Even reviewers who were critical of certain aspects of the game tended to give positive conclusions. Barnes wrote: "Despite all of its flaws, the positives of Dark Cloud outweigh any negatives." Zydrko wrote: "The whole of the game is definitely much greater than its parts [...] Dark Cloud offers a splendid mix of several existing genres and game ideas that when merged brings forth a delightful and extremely addictive adventure role-playing game that's easily one of the best we've yet seen on PlayStation 2." Satterfield concluded that "This game will handsomely reward those who invest the time to learn the nuances of its weapons system. While it's not the Zelda for the PlayStation 2 everyone was hoping for, Dark Cloud puts its own significant stamp on the adventure-RPG genre."

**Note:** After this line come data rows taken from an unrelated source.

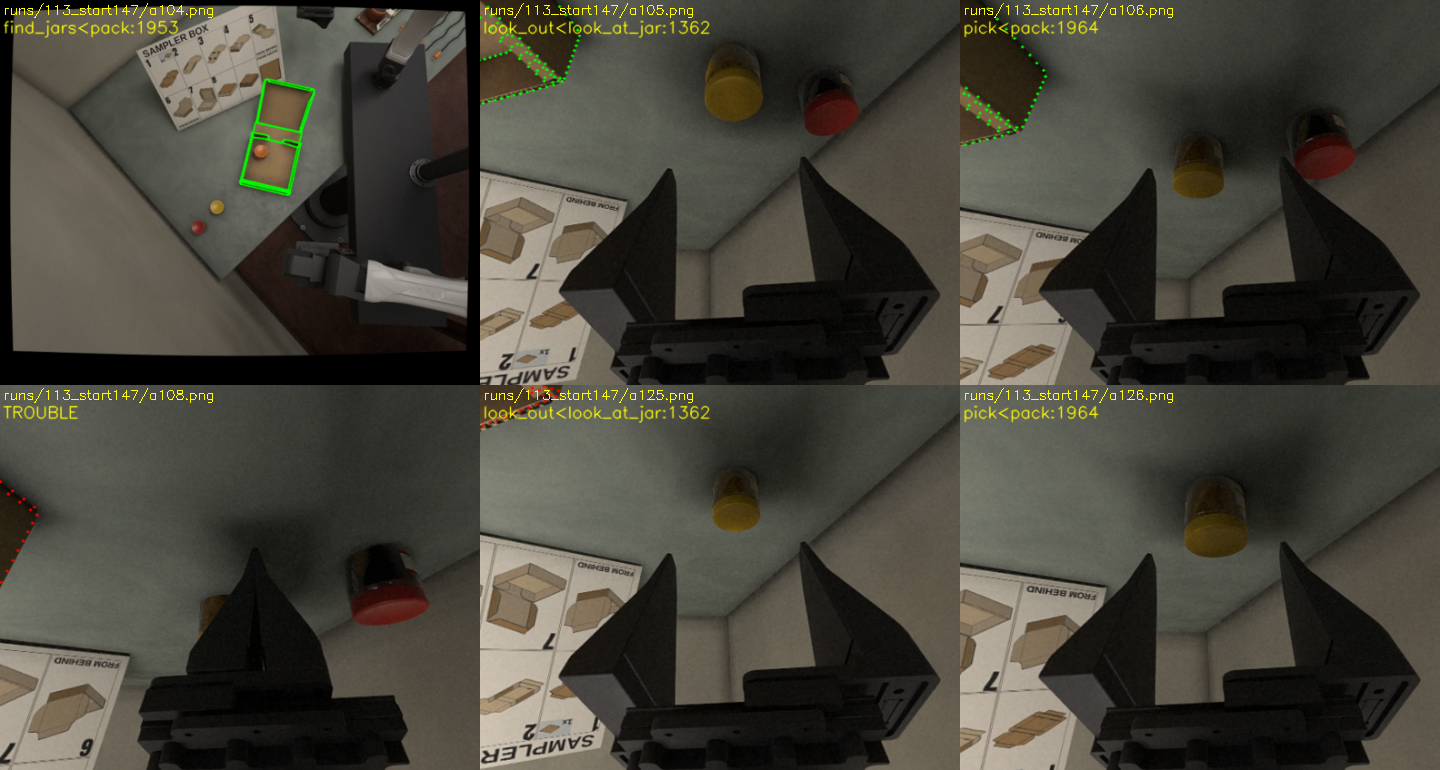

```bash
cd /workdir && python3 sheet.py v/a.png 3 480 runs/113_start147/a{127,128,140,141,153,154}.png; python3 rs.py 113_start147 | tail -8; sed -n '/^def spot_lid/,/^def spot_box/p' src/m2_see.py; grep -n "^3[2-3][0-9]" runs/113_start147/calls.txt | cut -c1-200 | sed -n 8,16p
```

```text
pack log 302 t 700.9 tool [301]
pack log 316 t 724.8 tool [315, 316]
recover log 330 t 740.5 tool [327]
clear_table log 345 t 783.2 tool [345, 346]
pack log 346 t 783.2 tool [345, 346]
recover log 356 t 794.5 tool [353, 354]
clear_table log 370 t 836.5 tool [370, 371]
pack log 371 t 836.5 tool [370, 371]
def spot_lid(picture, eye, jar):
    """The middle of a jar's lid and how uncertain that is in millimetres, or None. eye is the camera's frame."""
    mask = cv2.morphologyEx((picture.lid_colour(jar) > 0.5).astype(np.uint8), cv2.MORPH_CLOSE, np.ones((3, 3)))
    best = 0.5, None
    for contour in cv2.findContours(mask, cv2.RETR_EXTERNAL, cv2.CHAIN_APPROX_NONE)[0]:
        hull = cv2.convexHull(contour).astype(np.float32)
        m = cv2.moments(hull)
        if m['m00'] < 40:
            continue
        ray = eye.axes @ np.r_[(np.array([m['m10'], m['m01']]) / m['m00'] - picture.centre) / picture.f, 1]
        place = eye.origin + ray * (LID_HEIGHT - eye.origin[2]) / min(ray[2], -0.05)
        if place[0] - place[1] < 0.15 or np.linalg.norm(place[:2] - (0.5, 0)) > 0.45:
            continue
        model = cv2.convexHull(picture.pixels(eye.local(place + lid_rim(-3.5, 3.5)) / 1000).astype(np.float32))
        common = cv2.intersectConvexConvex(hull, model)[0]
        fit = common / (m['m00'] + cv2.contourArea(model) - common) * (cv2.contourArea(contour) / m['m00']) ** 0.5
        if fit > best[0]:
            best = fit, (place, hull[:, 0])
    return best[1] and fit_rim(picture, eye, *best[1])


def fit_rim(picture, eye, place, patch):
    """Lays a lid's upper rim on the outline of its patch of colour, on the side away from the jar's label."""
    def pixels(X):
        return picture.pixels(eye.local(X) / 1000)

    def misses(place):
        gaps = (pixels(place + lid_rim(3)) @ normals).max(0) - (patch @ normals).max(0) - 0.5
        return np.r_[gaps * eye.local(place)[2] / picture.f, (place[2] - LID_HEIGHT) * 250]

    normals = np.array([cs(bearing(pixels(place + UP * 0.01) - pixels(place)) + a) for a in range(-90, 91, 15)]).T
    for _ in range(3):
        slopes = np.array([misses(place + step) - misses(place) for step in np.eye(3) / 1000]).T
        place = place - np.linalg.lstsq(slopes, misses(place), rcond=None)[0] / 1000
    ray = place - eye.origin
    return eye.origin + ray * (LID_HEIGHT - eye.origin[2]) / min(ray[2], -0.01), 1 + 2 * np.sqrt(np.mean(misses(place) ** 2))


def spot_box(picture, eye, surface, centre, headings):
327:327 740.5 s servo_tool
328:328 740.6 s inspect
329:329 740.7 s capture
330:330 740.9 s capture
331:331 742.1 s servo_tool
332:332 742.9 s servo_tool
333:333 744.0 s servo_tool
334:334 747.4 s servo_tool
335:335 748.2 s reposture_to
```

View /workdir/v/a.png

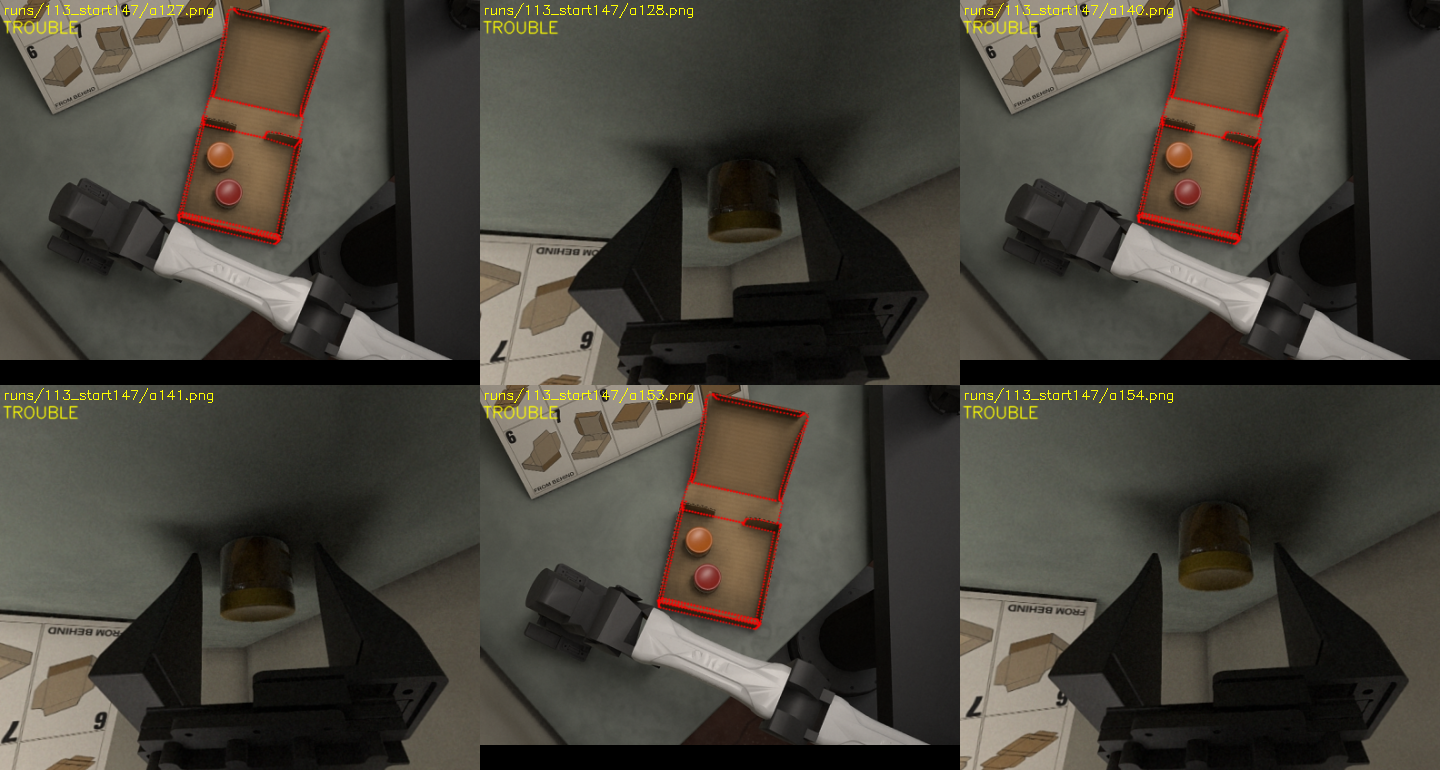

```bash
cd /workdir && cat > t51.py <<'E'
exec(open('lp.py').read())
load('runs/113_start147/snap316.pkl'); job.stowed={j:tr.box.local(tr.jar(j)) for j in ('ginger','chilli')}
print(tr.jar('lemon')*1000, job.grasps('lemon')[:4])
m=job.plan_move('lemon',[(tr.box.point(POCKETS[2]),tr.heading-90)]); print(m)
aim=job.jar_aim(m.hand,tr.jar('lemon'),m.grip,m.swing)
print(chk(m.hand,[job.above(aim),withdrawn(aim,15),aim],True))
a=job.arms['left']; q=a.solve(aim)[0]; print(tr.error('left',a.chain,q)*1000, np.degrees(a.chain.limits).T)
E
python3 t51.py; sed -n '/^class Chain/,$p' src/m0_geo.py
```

During the Academy of Interactive Arts & Sciences' 5th Annual Interactive Achievement Awards, the game was nominated for the "Console Role-Playing" award, which went to Baldur's Gate: Dark Alliance. It was also nominated at The Electric Playgrounds 2001 Blister Awards for the "Best Console RPG" award, but lost to Final Fantasy X.

Aggregate score
| Aggregator | Score |
|---|---|
| Metacritic | 80/100 |

Review scores
| Publication | Score |
|---|---|
| Destructoid | (PS4) 8.5/10 |
| Edge | 7/10 |
| Electronic Gaming Monthly | 8.33/10 |
| EP Daily | 8/10 |
| Famitsu | 28/40 |
| Game Informer | 9/10 |
| GameRevolution | B |
| GameSpot | 8.1/10 |
| GameSpy | 79% |
| IGN | 8.4/10 |
| Next Generation | 2/5 |
| Official U.S. PlayStation Magazine | 4.5/5 |
| RPGFan | (S.H.) 83% (M.B.) 70% |
| X-Play | 3/5 |
| The Cincinnati Enquirer | 4/5 |

===Sales===
The game initially sold quite poorly, despite new marketing attempts broadly made in the relatively new online market of banner ads. During its debut week in Japan, it entered the charts at number 15, selling only 19,615 units. By the end of 2000, it had sold 35,783 units, making it to the 286th highest selling game of the year, across all systems. In 2001, it sold a further 34,688 units, for a total of 70,471 units. Nevertheless, it proved to have much stronger sales internationally, and ultimately sold over 800,000 units worldwide. By July 2006, the game had sold 670,000 units and earned $22 million in the U.S. NextGen ranked it as the 95th highest-selling game launched for the PlayStation 2, Xbox or GameCube between October 2000 and July 2006 in that country. Combined sales of the Dark Cloud series reached 1 million units in the U.S. by July 2006. The game had sold 100,000 copies in Japan and 1 million in the United States by 2014.